In reference to yesterday's post: I didn't go.
There was a practical reason...Deb had something come up...but there was another reason too. I just couldn't make the wig look right. Either wig, the conservative dark brown one or the red-gold tranny-mane. I stood looking in the mirror, and they just seemed fake and ridiculous.
The thing is, my own hair is getting long enough so that when I brush it forward and fluff it up, it is starting to look markedly femme. It doesn't quite snap yet....it's not quite long enough, and the fact that it still grey gets in the way...but it's close.
So when Deb canceled, I ended up sitting at my kitchen table playing internet chess with beard-cover makeup on, my hair brushed forward, dangly earrings, and femme jeans and an androgynous top. No shapewear. No lipstick. No shoes. And when I got up and posed in the mirror in the hall, I saw a different femme look beginning to emerge for me...not in-your-face cross-dressed, but the natural earthy-crunchy tall skinny woman I might someday be.
That's the look I want the next time I go out. Except for overt drag for fun, I think I may be done with strutting my stuff in wig and fake boobs.

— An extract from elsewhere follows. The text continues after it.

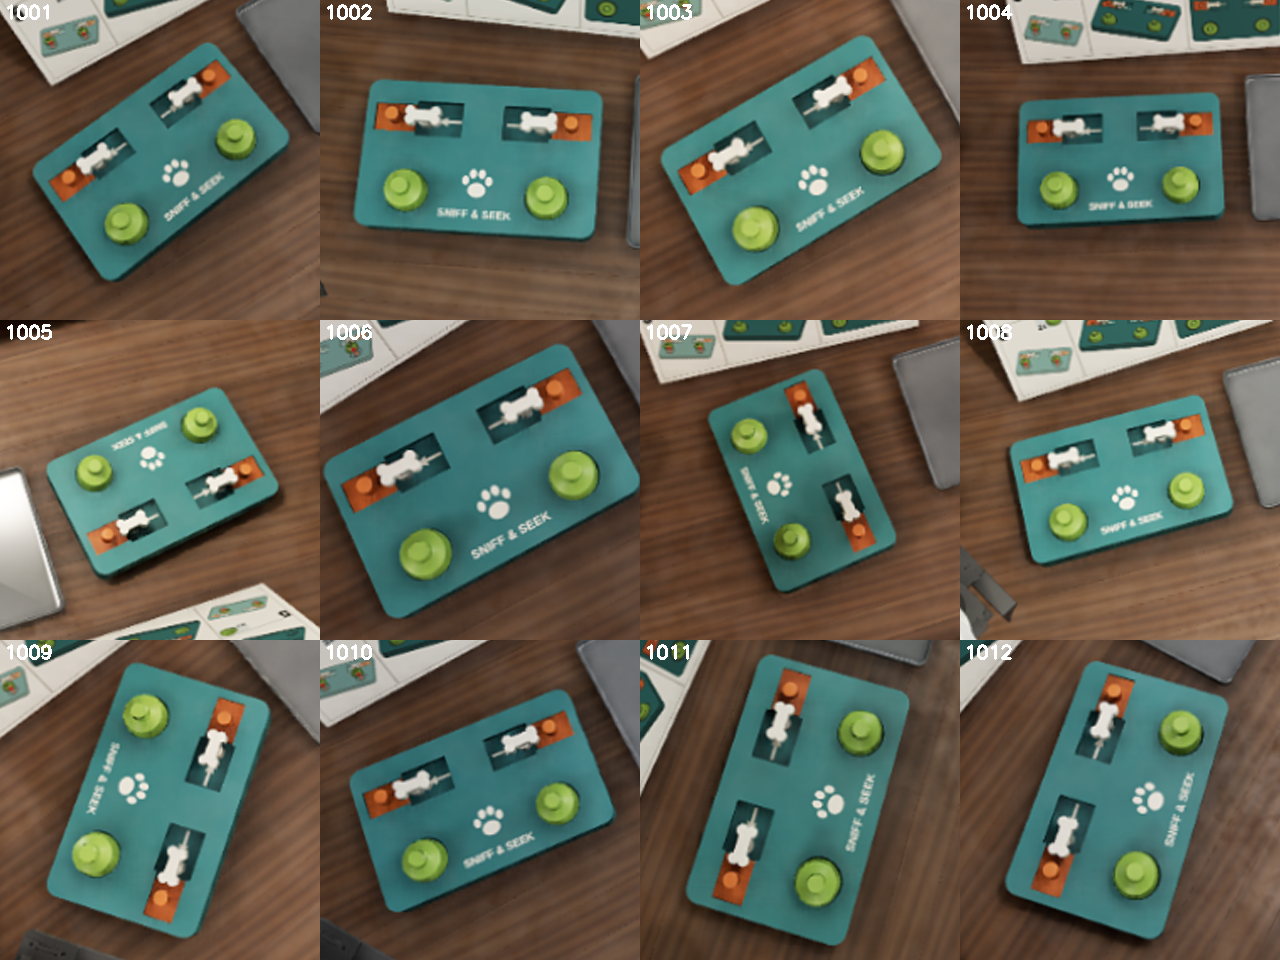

Hey, if I keep growing my hair out and start coloring it (my next big treat, I think), and keep getting rid of my beard (and may I just mention, electrolysis hurts), and start wearing clothes which are subtly more femme, and if I continue to allow myself to relax into moving and acting and talking and feeling just a little more femme all the time, as I have been doing...if I keep doing all those things, I may just change by imperceptible degrees into a woman, right in front of everyone's eyes. Maybe even without hormones and face surgery. Those steps could just cement it. And then with or without clothes and makeup--even dressed in my old man suit--I would look female, because I would be female, all the way through, from my innermost soul right out to my skin.
I didn't go out yesterday, but it was not a return to that old cell. It was a step forward in a new long slow process of becoming a woman from the inside out. That's how it's going now.
Dressing over that seems as out-of-order as painting the house while you're still framing it.
well said, and well-felt. I am becoming more comfortable with my own butch-ness as I age, but there are still times when dressing in a way that makes me feel empowered can also make me feel vulnerable - as though the butch gear somehow reveals a part of me that I am still reluctant to share with the world out of fear of ridicule. Some days I can do it, and some days I can't. And while I don't identify as trans, I understand how wearing our insides on the outsides can be at once liberating and frightening. I shall keep reading here. This is a marvelous journey you are sharing with us. Thank you.